J'y consens, puisque vous le voulez…
Mais le cheval de Jacques fut d'un autre avis; le voilà qui prend tout à coup le mors aux dents et qui se précipite dans une fondrière. Jacques a beau le serrer des genoux et lui tenir la bride courte, du plus bas de la fondrière, l'animal têtu s'élance et se met à grimper à toutes jambes un monticule où il s'arrête tout court et où Jacques, tournant ses regards autour de lui, se voit entre des fourches patibulaires.

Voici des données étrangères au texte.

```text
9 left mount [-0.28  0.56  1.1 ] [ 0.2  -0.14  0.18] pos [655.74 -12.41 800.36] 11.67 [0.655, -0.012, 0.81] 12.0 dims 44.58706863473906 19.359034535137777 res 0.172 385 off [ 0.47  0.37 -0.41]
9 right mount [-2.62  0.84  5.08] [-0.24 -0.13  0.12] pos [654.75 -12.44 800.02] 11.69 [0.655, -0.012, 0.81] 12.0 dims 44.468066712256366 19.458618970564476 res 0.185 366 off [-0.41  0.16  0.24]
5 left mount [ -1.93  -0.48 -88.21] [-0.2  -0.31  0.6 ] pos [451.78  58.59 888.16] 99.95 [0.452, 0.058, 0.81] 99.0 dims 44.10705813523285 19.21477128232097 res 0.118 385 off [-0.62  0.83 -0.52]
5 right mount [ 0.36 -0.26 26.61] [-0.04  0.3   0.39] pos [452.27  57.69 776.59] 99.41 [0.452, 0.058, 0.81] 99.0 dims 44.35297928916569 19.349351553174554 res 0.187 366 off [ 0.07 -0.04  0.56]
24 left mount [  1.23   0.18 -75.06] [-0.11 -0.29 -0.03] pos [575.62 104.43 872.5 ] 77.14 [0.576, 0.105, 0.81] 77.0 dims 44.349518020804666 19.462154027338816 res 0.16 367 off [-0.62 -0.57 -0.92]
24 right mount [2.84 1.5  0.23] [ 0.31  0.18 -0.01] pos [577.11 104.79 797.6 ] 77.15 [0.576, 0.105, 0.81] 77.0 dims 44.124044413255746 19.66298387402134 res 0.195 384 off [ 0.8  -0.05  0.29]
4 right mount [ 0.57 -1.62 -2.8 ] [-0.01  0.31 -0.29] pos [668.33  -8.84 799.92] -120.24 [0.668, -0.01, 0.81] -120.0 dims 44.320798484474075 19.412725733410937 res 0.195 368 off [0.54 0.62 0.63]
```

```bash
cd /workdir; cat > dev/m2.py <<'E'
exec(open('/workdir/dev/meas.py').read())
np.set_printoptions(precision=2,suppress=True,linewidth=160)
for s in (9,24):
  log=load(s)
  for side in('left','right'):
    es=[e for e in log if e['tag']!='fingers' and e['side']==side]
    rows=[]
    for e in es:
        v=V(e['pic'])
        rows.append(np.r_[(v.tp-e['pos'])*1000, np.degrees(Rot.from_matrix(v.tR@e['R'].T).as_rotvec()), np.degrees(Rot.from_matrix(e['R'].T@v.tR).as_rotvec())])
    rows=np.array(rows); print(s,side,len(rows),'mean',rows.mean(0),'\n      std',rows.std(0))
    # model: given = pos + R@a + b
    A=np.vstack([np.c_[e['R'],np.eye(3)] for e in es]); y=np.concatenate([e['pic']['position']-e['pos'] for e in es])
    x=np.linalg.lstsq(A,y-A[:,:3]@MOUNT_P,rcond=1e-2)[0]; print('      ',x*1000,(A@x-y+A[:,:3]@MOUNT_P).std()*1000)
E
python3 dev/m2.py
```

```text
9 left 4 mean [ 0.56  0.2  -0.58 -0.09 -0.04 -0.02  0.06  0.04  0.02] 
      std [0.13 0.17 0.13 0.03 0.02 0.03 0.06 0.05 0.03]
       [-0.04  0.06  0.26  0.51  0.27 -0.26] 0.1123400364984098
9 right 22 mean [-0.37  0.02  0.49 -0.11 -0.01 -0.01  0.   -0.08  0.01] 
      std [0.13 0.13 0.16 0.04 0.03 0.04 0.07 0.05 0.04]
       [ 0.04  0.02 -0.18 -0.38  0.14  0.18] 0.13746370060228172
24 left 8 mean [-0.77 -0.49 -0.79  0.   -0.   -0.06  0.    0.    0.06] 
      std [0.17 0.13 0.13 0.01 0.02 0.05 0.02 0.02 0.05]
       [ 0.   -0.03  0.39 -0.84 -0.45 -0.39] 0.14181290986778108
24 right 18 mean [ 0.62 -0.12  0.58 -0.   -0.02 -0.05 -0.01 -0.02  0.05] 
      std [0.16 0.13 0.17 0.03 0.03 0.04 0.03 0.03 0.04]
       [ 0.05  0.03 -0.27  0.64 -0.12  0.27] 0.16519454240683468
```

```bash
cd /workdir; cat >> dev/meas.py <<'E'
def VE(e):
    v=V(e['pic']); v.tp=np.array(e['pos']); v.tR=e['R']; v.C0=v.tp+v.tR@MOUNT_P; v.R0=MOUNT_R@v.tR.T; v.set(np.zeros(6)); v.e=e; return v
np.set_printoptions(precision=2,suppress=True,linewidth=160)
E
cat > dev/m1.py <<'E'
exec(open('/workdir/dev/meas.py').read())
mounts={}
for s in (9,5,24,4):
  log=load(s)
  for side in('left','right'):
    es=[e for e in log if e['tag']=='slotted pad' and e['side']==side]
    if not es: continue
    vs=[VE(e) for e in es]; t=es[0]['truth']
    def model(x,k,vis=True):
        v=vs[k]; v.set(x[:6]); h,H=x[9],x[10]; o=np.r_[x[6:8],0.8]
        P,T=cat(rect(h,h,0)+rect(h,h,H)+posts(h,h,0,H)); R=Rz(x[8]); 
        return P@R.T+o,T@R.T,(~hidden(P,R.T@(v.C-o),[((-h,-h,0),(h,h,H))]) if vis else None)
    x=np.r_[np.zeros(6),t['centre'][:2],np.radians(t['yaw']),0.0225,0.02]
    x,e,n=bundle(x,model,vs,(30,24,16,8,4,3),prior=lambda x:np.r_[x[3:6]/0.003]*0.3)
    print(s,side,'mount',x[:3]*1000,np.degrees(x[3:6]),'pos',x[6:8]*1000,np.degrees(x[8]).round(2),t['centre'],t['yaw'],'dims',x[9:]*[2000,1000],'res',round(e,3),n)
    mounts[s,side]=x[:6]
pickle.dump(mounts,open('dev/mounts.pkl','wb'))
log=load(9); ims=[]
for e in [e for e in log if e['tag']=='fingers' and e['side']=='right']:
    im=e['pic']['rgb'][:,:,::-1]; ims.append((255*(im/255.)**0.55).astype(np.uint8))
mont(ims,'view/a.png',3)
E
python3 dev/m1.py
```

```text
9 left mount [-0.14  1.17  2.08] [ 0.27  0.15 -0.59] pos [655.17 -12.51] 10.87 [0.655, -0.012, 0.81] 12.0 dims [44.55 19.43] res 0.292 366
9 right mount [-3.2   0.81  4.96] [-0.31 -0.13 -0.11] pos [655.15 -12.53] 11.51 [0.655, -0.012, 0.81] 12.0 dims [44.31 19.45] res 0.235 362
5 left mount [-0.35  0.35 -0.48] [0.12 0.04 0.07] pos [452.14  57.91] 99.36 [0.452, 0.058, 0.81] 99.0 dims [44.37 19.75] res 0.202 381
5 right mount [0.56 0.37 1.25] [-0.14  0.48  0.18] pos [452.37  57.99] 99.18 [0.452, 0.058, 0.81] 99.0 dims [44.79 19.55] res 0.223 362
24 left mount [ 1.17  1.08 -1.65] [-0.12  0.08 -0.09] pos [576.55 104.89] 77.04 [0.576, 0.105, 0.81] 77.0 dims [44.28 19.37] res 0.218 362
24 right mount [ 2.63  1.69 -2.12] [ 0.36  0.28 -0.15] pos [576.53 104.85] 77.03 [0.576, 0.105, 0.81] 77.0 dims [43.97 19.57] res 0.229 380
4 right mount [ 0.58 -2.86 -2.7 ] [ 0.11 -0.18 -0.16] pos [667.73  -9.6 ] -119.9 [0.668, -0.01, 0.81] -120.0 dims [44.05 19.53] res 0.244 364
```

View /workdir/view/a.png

Un autre que moi, lecteur, ne manquerait pas de garnir ces fourches de leur gibier et de ménager à Jacques une triste reconnaissance. Si je vous le disais, vous le croiriez peut-être, car il y a des hasards plus singuliers, mais la chose n'en serait pas plus vraie: ces fourches étaient vacantes.
Jacques laissa reprendre haleine à son cheval, qui de lui-même redescendit la montagne, remonta la fondrière et replaça Jacques à côté de son maître, qui lui dit: Ah! mon ami, quelle frayeur tu m'as causée! je t'ai tenu pour mort… mais tu rêves; à quoi rêves-tu?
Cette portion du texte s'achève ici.